Profile making has become ubiquitous in digital society. We are regularly invited, and often required, to create profiles for many digital services; online banking, gaming sites, dating apps and social media platforms. Even as academics, we are encouraged to create profiles on sites such as Academia.edu and ResearchGate. Moreover, technological innovations, especially developments in smartphones, allow us to be ‘always on’, constantly checking these profiles and sharing ever more kinds of information; photographs, live videos and geolocation tags.
Our profiles, ourselves
Profiles are about identities, how we present and express ourselves online. Compared to traditional media such as press, radio and television – where only a limited number of people have been able to present themselves and represent others – the many-to-many nature of digital media has worked as an equalizing force and allowed a greater number of people to present and express themselves without relying on intermediaries.
But, can we really craft our online selves as we please? One limitation to the possibilities for self-presentation on social media is the very design of profiles. On Facebook, for example, we can choose our own main and cover photos, but why is it necessary to have a profile and a cover picture in the first place? Facebook has simply designed it this way, subtly suggesting that this is how we should present ourselves in this digital environment. Likewise, Instagram, which belongs to Facebook, suggests we should present ourselves in square photos and Twitter, in short text messages up to 280 characters.

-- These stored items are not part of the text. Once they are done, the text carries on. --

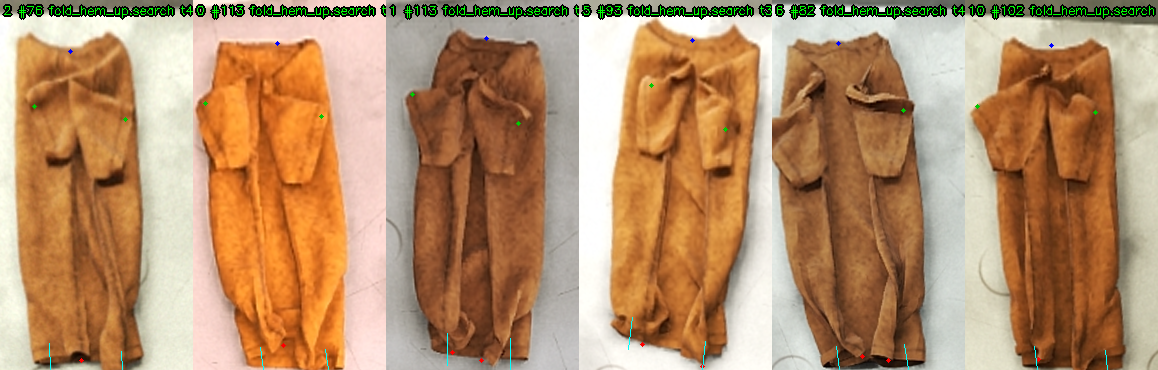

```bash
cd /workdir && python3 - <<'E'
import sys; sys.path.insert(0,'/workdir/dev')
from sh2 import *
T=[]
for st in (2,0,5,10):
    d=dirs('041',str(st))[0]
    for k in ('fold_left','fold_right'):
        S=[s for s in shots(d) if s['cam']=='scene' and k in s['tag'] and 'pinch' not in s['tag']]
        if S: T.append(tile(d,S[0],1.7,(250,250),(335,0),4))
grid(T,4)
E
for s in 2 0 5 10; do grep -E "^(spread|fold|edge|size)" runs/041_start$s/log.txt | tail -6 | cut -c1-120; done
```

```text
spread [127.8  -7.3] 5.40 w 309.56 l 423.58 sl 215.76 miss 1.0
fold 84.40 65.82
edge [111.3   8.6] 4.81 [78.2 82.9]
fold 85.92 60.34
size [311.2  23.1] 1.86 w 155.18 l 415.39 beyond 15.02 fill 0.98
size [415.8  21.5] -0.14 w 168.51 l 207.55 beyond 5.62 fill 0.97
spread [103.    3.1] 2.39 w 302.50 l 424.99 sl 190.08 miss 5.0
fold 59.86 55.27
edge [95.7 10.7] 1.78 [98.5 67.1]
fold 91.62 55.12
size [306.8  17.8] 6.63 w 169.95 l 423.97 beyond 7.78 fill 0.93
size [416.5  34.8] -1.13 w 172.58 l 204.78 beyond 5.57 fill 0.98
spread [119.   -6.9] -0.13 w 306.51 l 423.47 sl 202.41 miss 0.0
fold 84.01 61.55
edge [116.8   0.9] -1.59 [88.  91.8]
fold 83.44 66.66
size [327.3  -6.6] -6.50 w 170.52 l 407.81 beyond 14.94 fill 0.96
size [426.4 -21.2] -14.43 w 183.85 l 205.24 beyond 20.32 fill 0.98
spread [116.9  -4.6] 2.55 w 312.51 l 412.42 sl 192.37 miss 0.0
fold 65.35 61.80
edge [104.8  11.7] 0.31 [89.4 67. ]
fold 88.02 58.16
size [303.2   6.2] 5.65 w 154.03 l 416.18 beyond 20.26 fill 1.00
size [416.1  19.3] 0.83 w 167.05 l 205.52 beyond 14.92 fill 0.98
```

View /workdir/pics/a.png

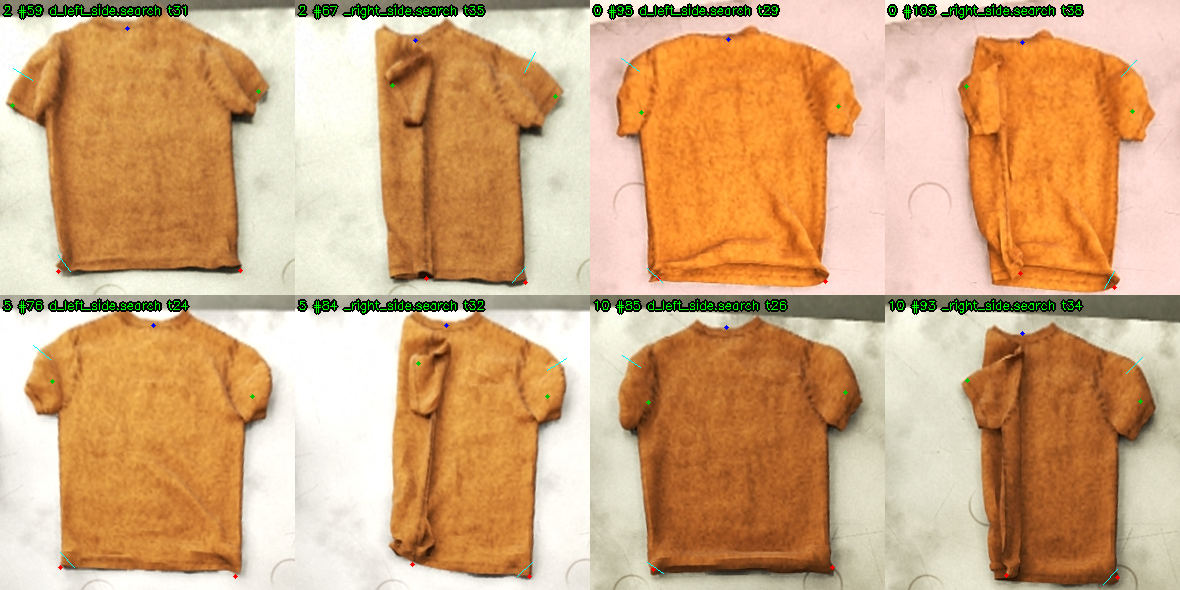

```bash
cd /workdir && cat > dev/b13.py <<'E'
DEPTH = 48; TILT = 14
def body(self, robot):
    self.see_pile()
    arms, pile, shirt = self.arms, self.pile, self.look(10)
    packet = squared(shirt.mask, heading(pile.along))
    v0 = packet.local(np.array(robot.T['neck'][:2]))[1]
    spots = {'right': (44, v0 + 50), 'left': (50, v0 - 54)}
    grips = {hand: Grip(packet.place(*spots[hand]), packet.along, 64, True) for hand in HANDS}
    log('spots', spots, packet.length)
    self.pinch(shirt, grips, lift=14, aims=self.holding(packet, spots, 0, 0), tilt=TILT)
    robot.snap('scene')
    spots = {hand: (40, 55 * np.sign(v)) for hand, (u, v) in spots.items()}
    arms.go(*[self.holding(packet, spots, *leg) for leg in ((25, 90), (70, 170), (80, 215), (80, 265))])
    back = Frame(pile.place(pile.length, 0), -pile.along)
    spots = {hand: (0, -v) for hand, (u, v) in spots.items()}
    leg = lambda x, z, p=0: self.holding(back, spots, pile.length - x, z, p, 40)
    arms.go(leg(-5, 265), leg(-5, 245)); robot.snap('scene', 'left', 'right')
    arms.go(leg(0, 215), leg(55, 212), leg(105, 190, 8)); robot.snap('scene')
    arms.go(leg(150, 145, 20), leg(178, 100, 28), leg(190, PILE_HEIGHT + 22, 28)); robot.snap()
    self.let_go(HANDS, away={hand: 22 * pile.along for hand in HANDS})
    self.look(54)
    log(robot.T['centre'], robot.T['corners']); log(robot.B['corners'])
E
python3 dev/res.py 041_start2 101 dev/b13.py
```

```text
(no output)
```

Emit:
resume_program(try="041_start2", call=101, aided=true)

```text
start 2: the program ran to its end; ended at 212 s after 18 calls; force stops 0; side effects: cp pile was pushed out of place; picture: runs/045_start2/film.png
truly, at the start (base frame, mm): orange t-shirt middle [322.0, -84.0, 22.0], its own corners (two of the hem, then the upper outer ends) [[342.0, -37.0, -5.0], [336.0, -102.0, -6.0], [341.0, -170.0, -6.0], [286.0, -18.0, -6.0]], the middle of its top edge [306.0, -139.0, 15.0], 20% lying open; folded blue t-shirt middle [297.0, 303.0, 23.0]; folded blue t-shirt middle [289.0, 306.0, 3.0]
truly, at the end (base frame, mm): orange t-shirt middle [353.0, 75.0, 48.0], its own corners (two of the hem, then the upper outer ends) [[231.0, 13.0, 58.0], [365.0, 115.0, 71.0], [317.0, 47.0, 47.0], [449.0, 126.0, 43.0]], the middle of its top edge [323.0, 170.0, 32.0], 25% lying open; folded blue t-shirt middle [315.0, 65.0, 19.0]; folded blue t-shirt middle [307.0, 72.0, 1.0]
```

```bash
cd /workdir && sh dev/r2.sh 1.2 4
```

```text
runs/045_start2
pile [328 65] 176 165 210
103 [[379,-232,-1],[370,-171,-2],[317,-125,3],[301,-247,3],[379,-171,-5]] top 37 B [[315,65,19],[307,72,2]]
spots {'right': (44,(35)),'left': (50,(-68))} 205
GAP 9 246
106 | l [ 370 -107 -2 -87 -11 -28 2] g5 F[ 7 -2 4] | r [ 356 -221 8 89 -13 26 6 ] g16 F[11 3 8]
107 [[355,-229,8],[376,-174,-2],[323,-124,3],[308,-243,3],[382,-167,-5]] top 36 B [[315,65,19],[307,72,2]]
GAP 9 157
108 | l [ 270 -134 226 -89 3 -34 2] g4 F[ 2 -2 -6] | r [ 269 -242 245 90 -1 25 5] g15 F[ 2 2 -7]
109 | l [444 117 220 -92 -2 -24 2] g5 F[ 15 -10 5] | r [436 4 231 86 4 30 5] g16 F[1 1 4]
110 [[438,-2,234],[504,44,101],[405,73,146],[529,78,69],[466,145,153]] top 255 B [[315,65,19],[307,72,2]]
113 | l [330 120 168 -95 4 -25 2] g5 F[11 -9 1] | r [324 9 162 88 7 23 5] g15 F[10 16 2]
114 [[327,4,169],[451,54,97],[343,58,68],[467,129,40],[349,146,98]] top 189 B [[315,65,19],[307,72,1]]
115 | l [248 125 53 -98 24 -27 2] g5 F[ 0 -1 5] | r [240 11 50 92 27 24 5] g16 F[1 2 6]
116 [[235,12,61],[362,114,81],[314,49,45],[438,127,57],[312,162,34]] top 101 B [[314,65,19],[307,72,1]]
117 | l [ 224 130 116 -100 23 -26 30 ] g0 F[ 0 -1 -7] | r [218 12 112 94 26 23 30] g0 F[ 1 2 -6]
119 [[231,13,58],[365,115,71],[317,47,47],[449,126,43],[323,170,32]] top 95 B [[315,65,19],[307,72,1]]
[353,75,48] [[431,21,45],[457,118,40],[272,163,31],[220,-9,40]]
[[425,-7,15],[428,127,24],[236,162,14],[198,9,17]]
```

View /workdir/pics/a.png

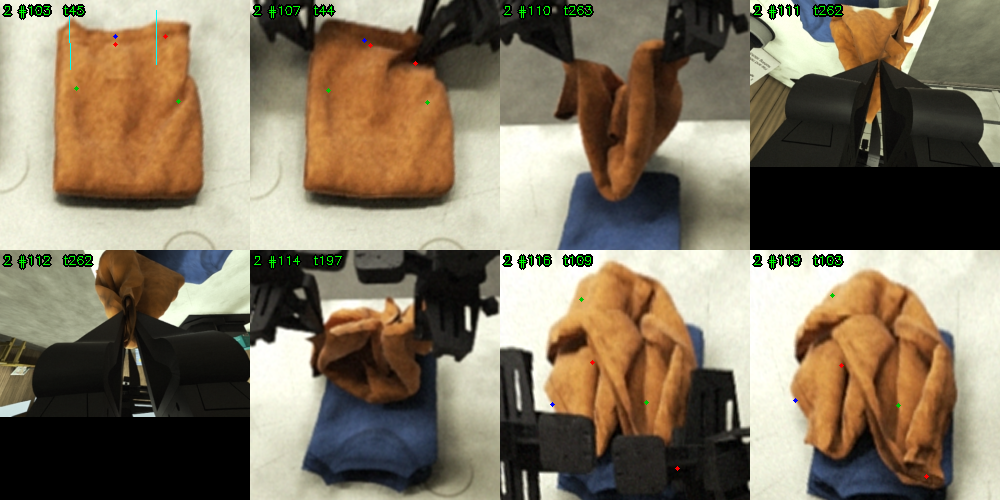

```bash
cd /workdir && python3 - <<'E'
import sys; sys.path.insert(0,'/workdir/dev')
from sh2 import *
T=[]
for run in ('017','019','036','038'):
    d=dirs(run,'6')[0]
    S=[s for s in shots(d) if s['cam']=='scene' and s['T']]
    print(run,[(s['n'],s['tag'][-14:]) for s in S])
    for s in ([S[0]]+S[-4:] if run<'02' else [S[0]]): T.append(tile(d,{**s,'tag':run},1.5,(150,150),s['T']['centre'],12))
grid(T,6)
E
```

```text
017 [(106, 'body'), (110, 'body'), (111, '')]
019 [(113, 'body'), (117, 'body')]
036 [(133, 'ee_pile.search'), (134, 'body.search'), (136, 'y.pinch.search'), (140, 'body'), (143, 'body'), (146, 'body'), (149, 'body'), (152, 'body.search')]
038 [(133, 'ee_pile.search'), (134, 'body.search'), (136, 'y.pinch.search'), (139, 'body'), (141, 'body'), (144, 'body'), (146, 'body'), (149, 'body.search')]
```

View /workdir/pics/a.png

This logic extends to rules about what we can post on social media – for example, terms of service and community guidelines – which serve to limit how we can present and express ourselves through profiles. Some of them are based on widely shared values, such as the ban on hate speech. Others are more arbitrary, like the censorship of some photos with female, but not male, nipples on Facebook and Instagram. Tumblr too has banned photos with ‘female-presenting nipples’, setting a different environment for the presentation and expression of the self for female-presenting and male-presenting people, not least the confusion of all those between and beyond the female-male binary.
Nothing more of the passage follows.